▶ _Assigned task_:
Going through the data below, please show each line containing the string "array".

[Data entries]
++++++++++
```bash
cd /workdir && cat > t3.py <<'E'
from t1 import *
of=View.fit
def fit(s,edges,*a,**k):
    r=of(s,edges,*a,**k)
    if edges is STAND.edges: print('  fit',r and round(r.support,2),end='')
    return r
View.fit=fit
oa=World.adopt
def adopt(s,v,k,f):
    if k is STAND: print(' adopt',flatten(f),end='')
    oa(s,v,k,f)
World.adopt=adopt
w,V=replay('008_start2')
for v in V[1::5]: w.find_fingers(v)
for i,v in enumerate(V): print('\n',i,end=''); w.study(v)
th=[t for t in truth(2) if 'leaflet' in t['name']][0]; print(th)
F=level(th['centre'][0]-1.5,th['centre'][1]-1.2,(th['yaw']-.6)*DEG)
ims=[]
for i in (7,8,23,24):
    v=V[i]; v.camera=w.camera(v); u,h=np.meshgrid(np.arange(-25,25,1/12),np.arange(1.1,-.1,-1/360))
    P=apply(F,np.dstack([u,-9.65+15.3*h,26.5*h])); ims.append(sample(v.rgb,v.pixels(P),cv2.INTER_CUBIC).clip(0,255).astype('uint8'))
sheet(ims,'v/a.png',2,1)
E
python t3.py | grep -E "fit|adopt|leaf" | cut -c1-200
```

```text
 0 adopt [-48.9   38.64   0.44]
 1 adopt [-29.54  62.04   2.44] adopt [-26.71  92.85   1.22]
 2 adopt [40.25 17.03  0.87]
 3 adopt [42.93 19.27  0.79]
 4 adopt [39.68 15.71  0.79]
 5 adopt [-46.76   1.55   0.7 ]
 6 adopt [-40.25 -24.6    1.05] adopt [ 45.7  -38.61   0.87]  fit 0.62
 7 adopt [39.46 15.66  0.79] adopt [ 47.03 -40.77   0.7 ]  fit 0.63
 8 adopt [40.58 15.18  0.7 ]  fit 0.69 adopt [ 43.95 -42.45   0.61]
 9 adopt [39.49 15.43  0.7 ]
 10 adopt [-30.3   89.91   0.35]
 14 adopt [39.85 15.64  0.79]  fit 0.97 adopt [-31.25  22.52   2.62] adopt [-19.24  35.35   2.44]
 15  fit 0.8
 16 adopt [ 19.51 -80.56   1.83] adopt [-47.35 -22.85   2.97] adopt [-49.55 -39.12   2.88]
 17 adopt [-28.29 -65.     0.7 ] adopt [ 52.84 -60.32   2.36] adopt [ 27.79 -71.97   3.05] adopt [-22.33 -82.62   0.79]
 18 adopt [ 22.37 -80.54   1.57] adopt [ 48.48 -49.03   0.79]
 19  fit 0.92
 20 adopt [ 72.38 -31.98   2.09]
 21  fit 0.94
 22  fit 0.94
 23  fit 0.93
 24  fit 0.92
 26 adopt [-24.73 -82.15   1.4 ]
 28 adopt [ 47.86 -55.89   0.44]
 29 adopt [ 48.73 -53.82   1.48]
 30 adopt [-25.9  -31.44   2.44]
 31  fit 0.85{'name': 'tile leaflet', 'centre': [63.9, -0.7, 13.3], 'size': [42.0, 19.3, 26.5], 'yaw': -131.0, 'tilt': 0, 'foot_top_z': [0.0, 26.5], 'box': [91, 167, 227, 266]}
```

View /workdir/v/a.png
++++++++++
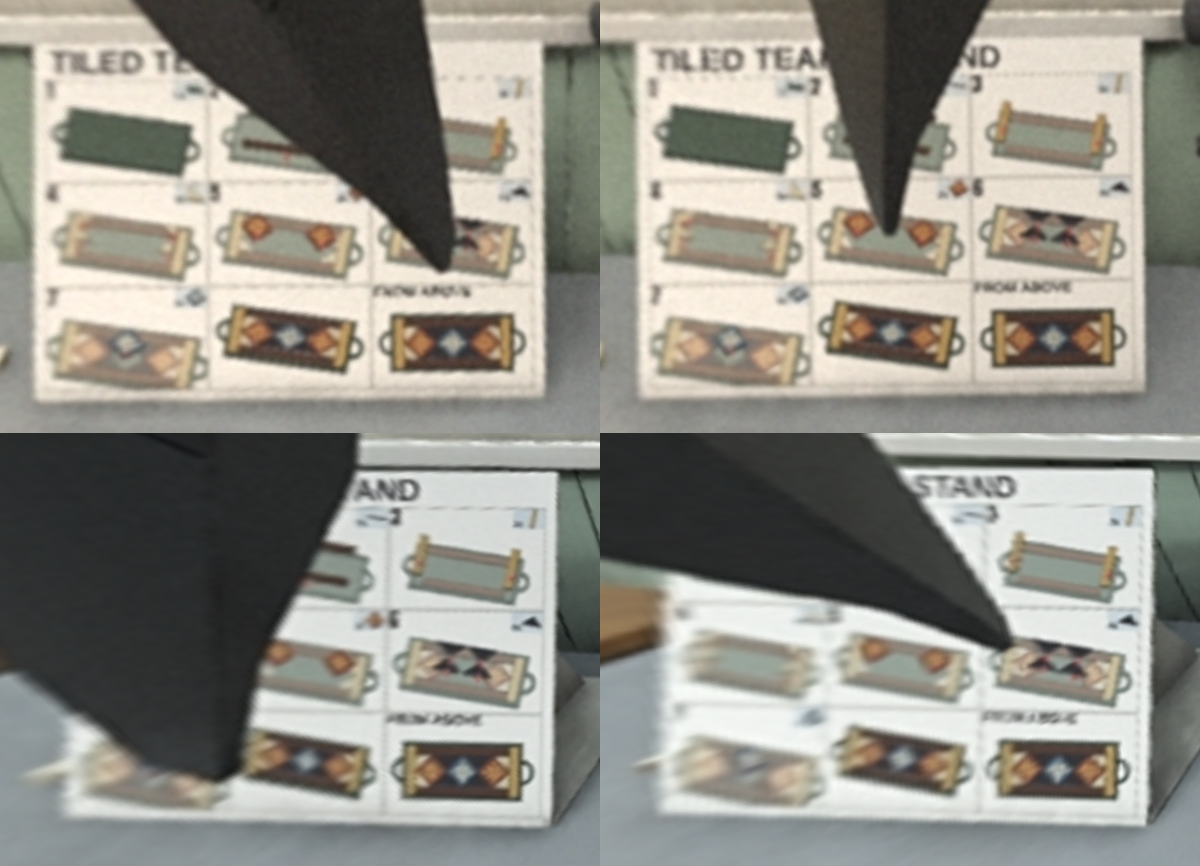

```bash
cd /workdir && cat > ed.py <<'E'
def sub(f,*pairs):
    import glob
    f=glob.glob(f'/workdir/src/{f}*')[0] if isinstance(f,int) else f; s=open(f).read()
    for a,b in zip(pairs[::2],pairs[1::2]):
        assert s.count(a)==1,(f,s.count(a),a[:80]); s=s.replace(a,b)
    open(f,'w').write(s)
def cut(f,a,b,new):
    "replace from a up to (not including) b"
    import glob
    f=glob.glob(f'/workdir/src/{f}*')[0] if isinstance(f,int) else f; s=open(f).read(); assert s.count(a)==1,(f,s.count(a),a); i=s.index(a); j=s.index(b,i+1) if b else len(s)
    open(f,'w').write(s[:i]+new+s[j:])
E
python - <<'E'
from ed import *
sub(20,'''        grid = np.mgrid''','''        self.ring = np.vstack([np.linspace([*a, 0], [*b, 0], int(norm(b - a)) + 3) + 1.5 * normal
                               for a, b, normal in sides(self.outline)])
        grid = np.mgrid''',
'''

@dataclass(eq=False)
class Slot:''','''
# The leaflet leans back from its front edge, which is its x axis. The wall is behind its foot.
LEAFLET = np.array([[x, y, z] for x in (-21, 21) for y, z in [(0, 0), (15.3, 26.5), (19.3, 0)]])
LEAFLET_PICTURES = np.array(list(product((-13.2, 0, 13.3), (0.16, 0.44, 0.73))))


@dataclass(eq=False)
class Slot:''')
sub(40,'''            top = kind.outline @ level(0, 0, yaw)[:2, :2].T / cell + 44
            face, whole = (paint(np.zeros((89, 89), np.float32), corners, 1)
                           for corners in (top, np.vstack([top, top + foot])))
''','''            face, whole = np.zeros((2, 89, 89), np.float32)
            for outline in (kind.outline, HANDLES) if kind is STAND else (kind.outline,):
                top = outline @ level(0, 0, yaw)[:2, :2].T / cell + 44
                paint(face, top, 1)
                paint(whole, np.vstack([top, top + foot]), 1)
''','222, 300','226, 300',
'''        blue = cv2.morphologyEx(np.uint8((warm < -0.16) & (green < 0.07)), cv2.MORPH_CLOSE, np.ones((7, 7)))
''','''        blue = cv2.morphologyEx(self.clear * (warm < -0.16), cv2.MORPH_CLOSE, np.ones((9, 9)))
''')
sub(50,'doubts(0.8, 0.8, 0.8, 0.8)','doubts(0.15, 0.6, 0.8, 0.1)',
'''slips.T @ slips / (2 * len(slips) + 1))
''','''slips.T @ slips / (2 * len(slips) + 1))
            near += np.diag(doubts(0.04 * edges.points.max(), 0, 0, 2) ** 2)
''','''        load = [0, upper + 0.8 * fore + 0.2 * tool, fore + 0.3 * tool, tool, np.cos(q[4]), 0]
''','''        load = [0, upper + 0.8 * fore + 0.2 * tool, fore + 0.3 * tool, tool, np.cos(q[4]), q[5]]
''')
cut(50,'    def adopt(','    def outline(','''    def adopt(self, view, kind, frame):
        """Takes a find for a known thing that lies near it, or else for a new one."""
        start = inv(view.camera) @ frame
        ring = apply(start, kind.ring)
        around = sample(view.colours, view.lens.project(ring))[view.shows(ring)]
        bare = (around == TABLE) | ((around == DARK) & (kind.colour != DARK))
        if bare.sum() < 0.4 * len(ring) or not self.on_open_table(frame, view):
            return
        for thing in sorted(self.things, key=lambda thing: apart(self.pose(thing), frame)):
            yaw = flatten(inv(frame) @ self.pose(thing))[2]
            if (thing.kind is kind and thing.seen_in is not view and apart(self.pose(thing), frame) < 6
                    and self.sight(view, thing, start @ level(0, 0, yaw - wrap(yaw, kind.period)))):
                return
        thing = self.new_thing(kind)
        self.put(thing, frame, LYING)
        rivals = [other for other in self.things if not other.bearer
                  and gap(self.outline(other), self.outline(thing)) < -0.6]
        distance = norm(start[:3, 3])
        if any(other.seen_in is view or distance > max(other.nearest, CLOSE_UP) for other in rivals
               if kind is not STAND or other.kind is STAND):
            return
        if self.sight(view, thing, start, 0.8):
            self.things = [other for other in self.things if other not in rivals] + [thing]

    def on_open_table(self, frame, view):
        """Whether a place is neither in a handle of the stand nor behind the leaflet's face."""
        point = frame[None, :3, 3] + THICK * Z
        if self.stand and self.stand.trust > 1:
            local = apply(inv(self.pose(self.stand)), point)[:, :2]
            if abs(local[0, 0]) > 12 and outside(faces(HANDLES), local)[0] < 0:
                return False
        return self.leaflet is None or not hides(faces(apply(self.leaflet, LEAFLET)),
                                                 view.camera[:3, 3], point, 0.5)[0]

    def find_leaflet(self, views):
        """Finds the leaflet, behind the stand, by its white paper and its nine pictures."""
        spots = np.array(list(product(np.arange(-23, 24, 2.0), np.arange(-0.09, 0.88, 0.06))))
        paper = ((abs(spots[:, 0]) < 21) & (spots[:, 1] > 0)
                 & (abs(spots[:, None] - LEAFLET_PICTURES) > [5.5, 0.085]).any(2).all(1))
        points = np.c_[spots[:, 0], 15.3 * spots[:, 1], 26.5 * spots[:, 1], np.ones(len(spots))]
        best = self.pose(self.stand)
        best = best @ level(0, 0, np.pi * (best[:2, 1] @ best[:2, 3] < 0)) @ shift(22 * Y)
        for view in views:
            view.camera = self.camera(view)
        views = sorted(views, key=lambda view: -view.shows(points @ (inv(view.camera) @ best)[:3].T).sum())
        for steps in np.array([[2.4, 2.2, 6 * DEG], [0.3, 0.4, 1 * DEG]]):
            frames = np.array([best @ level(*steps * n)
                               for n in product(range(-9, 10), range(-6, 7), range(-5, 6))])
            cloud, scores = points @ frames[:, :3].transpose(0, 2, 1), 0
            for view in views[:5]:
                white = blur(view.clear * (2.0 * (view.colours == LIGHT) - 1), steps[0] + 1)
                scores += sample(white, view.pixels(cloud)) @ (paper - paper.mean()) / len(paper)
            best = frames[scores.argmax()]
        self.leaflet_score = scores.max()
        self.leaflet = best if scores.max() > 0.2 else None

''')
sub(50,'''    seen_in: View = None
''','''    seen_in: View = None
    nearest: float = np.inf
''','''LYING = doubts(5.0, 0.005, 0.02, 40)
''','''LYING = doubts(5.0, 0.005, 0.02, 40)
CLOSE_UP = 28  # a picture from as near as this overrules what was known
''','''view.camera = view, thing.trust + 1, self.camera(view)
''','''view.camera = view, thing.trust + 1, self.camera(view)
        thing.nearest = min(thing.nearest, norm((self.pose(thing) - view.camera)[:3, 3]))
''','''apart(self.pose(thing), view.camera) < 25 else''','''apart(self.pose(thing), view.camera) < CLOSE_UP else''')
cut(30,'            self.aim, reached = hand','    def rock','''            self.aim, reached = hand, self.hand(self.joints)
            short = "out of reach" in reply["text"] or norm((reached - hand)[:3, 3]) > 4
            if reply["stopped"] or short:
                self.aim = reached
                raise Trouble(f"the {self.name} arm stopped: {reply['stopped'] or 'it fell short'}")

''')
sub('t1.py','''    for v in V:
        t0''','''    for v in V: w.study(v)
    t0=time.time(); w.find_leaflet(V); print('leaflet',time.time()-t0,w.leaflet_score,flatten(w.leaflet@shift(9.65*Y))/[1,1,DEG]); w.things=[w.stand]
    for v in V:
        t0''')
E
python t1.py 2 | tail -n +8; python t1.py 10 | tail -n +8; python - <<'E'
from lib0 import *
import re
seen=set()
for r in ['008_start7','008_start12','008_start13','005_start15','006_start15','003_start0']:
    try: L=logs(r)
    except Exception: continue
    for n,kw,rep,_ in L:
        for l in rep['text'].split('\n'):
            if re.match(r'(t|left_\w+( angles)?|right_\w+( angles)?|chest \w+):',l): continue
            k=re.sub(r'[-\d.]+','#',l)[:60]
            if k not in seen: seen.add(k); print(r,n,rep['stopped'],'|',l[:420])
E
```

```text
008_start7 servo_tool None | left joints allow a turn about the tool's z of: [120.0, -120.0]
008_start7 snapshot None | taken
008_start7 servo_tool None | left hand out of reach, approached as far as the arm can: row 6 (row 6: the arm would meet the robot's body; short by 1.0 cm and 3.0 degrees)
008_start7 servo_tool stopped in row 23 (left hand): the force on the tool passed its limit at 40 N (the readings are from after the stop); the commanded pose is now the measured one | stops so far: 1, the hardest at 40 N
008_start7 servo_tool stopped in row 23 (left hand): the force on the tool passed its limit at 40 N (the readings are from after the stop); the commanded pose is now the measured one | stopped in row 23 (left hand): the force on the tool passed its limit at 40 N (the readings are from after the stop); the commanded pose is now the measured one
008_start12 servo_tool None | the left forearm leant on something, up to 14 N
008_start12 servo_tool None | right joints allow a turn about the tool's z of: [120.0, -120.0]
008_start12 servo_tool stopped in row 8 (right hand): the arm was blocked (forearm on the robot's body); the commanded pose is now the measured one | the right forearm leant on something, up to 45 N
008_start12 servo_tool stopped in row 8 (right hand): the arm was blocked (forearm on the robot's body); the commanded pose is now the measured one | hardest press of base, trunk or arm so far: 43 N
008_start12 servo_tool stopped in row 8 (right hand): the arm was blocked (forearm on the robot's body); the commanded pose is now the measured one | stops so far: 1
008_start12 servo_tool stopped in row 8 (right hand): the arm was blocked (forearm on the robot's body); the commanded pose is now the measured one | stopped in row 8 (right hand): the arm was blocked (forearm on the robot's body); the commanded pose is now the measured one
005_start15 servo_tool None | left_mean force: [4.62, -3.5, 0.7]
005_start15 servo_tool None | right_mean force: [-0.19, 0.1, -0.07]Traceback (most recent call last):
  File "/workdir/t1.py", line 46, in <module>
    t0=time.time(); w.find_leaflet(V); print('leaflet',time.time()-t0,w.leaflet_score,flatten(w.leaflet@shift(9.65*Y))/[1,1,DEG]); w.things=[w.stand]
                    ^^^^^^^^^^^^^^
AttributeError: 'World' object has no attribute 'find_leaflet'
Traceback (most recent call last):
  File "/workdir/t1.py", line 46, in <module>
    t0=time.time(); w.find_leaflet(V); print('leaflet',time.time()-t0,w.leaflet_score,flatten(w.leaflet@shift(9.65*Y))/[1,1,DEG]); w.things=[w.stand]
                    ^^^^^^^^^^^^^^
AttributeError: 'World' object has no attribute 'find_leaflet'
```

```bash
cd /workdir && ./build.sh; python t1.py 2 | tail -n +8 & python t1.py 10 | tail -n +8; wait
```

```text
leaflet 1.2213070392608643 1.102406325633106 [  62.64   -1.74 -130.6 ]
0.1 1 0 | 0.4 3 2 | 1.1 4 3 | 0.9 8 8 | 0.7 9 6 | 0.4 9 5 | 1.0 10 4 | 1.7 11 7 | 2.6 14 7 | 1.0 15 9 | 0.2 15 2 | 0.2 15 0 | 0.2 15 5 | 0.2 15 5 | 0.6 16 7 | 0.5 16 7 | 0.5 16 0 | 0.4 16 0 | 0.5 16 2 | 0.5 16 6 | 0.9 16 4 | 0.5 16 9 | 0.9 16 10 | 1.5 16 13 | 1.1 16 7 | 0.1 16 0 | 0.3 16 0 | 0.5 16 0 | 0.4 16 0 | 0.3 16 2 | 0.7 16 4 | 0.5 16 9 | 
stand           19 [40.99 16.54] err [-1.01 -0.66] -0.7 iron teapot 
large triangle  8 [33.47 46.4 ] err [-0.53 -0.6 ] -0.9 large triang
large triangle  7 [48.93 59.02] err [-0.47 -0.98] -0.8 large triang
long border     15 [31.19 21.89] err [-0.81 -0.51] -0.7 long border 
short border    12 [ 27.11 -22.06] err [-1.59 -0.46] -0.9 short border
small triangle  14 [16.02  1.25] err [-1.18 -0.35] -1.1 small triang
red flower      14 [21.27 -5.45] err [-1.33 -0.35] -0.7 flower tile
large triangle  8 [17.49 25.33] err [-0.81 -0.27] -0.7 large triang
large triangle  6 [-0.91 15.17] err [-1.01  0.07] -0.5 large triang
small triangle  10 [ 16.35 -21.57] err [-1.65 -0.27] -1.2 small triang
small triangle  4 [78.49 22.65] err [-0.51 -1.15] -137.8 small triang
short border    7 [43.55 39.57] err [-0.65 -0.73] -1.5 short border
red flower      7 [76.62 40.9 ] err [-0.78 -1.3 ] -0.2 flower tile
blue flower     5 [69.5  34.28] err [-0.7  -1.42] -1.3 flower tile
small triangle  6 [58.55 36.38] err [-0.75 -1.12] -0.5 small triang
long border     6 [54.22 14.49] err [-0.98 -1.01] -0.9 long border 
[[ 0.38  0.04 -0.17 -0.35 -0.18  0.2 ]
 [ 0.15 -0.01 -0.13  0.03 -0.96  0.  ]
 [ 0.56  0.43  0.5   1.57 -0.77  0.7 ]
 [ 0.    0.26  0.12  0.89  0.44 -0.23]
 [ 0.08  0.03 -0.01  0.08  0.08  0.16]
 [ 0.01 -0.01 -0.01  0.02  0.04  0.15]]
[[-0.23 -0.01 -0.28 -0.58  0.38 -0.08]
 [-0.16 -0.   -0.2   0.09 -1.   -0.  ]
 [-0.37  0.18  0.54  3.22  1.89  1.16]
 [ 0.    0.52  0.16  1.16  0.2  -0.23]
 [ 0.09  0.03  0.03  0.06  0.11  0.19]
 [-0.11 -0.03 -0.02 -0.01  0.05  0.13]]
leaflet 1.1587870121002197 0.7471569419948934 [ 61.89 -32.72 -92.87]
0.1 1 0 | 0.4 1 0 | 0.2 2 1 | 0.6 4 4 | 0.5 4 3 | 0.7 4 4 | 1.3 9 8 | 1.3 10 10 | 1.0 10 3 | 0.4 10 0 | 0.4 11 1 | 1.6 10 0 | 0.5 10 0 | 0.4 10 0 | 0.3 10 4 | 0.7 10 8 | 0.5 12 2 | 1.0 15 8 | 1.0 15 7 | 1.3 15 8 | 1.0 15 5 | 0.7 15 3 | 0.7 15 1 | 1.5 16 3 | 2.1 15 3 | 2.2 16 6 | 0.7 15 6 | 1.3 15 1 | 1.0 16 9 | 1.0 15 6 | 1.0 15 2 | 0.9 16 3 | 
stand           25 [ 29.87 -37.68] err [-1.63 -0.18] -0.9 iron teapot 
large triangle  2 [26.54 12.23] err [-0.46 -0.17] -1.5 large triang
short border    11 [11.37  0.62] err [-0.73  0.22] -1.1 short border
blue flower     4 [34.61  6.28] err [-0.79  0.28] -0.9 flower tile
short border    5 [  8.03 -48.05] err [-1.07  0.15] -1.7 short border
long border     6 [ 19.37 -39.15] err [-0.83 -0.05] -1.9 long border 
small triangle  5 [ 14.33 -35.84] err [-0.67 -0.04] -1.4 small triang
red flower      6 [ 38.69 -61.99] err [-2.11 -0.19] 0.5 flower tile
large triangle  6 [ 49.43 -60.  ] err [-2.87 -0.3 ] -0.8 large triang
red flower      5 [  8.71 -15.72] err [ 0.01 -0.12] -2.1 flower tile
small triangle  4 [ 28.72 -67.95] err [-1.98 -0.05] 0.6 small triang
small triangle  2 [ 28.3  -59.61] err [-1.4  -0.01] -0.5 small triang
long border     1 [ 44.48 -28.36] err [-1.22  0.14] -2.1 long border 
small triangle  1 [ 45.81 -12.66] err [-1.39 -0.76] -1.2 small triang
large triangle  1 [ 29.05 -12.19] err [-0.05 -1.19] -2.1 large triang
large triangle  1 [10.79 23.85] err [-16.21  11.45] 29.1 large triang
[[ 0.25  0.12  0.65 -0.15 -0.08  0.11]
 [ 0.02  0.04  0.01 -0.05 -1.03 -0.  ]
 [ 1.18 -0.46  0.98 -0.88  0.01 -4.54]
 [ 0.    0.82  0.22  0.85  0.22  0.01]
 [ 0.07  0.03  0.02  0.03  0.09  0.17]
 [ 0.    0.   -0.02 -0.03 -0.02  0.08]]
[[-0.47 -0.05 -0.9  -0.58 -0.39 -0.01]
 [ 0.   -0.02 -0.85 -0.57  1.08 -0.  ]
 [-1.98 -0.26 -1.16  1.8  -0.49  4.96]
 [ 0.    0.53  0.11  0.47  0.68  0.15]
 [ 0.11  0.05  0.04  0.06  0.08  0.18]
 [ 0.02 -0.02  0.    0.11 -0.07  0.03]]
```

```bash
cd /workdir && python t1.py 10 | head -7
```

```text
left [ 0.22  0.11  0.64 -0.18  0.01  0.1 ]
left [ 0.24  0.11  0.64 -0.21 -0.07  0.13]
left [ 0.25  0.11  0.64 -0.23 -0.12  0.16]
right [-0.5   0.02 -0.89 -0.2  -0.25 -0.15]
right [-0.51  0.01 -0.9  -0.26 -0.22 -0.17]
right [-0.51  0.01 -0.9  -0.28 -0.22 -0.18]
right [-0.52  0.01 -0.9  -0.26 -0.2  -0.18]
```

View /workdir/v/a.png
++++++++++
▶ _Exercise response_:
LEAFLET = np.array([[x, y, z] for x in (-21, 21) for y, z in [(0, 0), (15.3, 26.5), (19.3, 0)]])
LEAFLET_PICTURES = np.array(list(product((-13.2, 0, 13.3), (0.16, 0.44, 0.73))))
        spots = np.array(list(product(np.arange(-23, 24, 2.0), np.arange(-0.09, 0.88, 0.06))))
        for steps in np.array([[2.4, 2.2, 6 * DEG], [0.3, 0.4, 1 * DEG]]):
            frames = np.array([best @ level(*steps * n)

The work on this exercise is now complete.